The practical takeaway? The jail won't accept books and magazines as regular inmate mail. But it may allow magazines and soft-cover books if they ship directly from the publisher as a parcel. A book tucked into a personal letter will likely be rejected. A publisher-direct shipment is the one path the facility explicitly describes as allowed.

Note: Do not try to bring books or magazines to the jail as a drop-off. The facility says “Packages, books, magazines, or other items presented by visitors cannot be accepted for safety and security reasons.”

Since the facility's own pages contradict each other, treat any publication order as "try at your own risk" until you confirm what staff are actually enforcing. A quick call can save you money and avoid a returned shipment.
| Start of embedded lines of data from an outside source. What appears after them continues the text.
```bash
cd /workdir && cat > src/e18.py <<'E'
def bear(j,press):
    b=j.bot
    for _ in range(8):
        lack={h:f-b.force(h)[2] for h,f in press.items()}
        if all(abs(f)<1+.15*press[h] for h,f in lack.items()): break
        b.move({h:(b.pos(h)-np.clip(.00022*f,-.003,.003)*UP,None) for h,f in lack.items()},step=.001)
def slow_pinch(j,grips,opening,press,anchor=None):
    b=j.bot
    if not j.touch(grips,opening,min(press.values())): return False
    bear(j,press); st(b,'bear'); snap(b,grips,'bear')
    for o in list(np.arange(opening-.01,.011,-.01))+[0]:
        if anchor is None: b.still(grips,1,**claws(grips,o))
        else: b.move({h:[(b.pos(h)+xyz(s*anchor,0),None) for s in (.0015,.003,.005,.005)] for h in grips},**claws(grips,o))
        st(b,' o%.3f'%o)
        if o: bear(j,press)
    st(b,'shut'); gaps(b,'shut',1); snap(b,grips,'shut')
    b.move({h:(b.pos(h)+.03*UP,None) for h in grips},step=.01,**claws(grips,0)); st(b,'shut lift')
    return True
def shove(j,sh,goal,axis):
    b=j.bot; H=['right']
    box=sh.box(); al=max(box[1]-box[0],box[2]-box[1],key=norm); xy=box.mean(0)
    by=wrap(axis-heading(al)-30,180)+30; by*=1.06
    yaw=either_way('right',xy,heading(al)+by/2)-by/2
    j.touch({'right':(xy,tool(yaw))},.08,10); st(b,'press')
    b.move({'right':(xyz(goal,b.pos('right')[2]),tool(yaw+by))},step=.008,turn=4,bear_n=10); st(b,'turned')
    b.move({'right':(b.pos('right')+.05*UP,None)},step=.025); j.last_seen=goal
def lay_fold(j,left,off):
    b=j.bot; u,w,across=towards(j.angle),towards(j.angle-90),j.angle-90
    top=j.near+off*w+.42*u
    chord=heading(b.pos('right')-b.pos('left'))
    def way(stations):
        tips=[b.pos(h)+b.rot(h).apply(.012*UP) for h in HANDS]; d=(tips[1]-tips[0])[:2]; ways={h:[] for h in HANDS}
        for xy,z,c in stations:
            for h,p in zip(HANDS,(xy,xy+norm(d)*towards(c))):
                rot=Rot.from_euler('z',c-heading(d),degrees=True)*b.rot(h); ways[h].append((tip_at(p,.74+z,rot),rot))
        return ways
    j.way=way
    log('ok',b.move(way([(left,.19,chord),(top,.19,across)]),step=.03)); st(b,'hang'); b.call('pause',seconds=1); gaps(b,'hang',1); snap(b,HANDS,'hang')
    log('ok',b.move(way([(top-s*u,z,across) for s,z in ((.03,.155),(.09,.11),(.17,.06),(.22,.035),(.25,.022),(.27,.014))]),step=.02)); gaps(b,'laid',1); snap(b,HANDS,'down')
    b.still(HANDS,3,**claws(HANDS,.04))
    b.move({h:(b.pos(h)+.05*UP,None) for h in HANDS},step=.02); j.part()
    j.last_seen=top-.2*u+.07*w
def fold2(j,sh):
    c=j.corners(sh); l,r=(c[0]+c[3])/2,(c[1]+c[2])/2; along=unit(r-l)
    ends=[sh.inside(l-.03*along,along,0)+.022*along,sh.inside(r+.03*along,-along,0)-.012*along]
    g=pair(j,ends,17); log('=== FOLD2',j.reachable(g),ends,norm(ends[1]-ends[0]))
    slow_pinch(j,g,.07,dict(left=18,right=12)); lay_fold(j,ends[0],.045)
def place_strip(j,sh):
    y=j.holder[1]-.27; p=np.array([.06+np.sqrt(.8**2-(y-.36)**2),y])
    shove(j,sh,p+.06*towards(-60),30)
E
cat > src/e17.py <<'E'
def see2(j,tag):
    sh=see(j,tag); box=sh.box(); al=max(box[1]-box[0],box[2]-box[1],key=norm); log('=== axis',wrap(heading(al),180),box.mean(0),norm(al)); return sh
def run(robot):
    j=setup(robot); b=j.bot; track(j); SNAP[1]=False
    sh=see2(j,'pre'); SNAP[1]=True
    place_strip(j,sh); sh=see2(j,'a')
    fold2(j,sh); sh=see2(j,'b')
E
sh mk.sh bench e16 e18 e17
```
  1. Order from the publisher - The facility says magazines and soft-cover books are accepted only if purchased directly from the publisher and parcel-delivered to the facility.
  2. Address it with the inmate’s details - Make sure the parcel is addressed with the inmate’s name and ID number so it can be matched correctly.
  3. Follow the facility’s mail addressing rules - Beginning December 1, 2025, inmate mail must be sent to the facility’s P.O. Box address and include the inmate name and ID.
  • Include the inmate’s full name and ID number
  • Include a return address
  • Beginning December 1, 2025, send inmate mail to: New Hanover County Detention Facility, P.O. Box 591, Longview, TX 75606 (with the inmate’s name and ID)
  • Keep your order confirmation, receipt, and any tracking information

Mail quick-check: The facility says only 8.5" x 11" mail is accepted, letters must be 5 pages or less, mail is scanned on the front side only (writing on the back can be returned), and only one photo per mailing is allowed (more than one photo can cause the entire letter to be returned).

If your shipment gets refused or returned, ask the facility what rule triggered it. With the site showing both "No books, magazines…" language and a publisher-direct soft-cover/magazine exception, the rejection could come down to the source (not from the publisher), the delivery method (not treated as a parcel), or a broader policy being enforced at the time.

  1. Save your proof - Keep receipts, order confirmations, and tracking so you can reference dates and shipping details.
  2. Get the reason for the refusal - Ask which specific rule the shipment violated (source, packaging, delivery method, or content).
  3. Ask what happens next - Find out whether it will be returned to the sender and whether the sender needs to request a refund.
  4. Choose an alternative - If publications are not being accepted, stick to permitted letter mail that follows the jail’s page, photo, and scanning rules, or consider other options the facility allows.

Before you spend money: Call the facility and confirm the current publications rule. Their website contains both an absolute “No books, magazines…” statement and a separate publisher-direct soft-cover/magazine exception.

One more thing: don't try to drop off books or magazines in person. The facility says it cannot accept packages, books, magazines, or other items presented by visitors for safety and security reasons. Even if publisher-direct shipments are allowed, visitor drop-offs are not.